LUIZ: - Você percebe o impacto desse processo colonizatório da Libras na posição crítica do sujeito indígena dentro desse sistema colonizatório?


BRUNO: - Hoje em dia, os pesquisadores indígenas, principalmente os ouvintes, mas hoje em dia a gente já tem indígenas surdos pesquisadores que… tem o Marlon, lá de Manaus, ele é da Universidade Federal do Amazonas, ele é um pesquisador, né, e ele vem militando também; nós temos a professora Indira, que ela é da etnia Guarani, e ela tá em Rondônia, ela também está nesse movimento de luta, de reconhecimento, de pertencimento e de não apagamento das línguas indígenas de sinais, né.
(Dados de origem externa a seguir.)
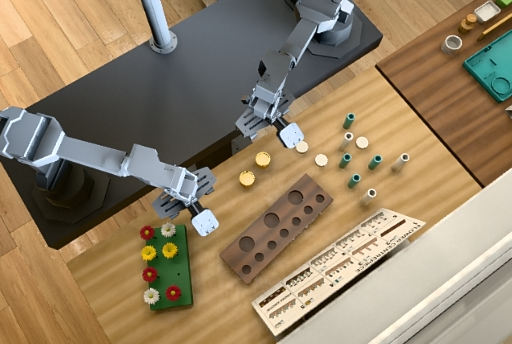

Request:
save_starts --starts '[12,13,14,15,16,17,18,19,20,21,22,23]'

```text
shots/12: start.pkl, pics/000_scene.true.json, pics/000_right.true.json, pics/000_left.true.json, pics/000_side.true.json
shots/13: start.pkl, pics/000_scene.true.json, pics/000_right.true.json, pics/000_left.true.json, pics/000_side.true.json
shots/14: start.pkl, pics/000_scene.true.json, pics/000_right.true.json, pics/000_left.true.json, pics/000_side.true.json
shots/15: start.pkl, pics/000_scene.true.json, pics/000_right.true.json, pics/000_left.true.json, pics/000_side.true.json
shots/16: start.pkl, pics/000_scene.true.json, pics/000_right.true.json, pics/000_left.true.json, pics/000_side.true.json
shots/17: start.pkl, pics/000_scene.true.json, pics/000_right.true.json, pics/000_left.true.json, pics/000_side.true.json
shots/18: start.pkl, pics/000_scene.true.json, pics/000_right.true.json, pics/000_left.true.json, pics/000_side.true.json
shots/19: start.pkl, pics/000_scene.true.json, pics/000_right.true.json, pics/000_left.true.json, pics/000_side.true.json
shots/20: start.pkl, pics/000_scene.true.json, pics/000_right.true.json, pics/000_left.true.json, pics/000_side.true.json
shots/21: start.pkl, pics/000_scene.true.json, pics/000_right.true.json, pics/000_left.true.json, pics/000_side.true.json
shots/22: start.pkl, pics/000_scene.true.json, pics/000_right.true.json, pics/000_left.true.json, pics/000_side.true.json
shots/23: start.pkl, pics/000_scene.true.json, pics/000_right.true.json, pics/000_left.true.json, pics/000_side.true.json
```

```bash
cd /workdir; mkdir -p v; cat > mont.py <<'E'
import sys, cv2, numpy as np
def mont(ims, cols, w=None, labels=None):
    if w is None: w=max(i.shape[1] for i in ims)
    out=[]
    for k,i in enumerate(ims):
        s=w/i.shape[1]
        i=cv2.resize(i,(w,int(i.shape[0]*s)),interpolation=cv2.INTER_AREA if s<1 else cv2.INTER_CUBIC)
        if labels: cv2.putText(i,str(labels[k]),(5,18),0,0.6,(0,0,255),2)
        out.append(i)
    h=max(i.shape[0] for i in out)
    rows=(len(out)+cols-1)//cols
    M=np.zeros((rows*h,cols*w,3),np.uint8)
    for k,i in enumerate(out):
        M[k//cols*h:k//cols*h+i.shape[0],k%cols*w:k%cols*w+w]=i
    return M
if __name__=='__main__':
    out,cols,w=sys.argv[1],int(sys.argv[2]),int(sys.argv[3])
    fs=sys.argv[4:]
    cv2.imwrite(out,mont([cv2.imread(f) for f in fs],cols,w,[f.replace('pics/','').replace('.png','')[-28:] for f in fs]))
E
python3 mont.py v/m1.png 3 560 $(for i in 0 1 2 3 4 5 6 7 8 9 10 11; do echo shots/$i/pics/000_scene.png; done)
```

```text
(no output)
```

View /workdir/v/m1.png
Então, hoje eles também estão se colocando como protagonistas dessa luta, e os indígenas surdos começaram, também, a se entenderem como sujeitos indígenas pertencentes àquela comunidade, e eu acho isso muito bacana, porque está crescendo no Brasil os pesquisadores. Em novembro a gente teve o primeiro seminário nacional de línguas indígenas de sinais, onde a gente pôde compartilhar várias experiências, várias pesquisas com o Brasil, foi virtual, mas teve bastante adesão, então assim, é um processo gradativo, é um processo, também, de reconhecimento, até mesmo da própria sociedade entender essa línguas indígenas de sinais, esse processo de empoderamento, de reconhecimento, de valorização e de fluência e até de aprendizado dessas línguas indígenas de sinais. Hoje em dia está tendo até cursos para a formação. Nós tivemos, até na UFMS, juntamente com o apoio do Deyvid, que ele é da etnia Pataxó, ele nos procurou querendo fazer um curso de formação para formar esses professores indígenas ouvintes, que já estão atuando na área, para que eles possam entender essa diferenciação e essa importância das línguas indígenas de sinais, aí, ano passado a gente concluiu o primeiro curso de extensão, para professores indígenas, nas línguas indígenas de sinais, então a gente tá galgando novos ares, novos caminhos de fortalecimento, formação e informação sobre as línguas indígenas de sinais.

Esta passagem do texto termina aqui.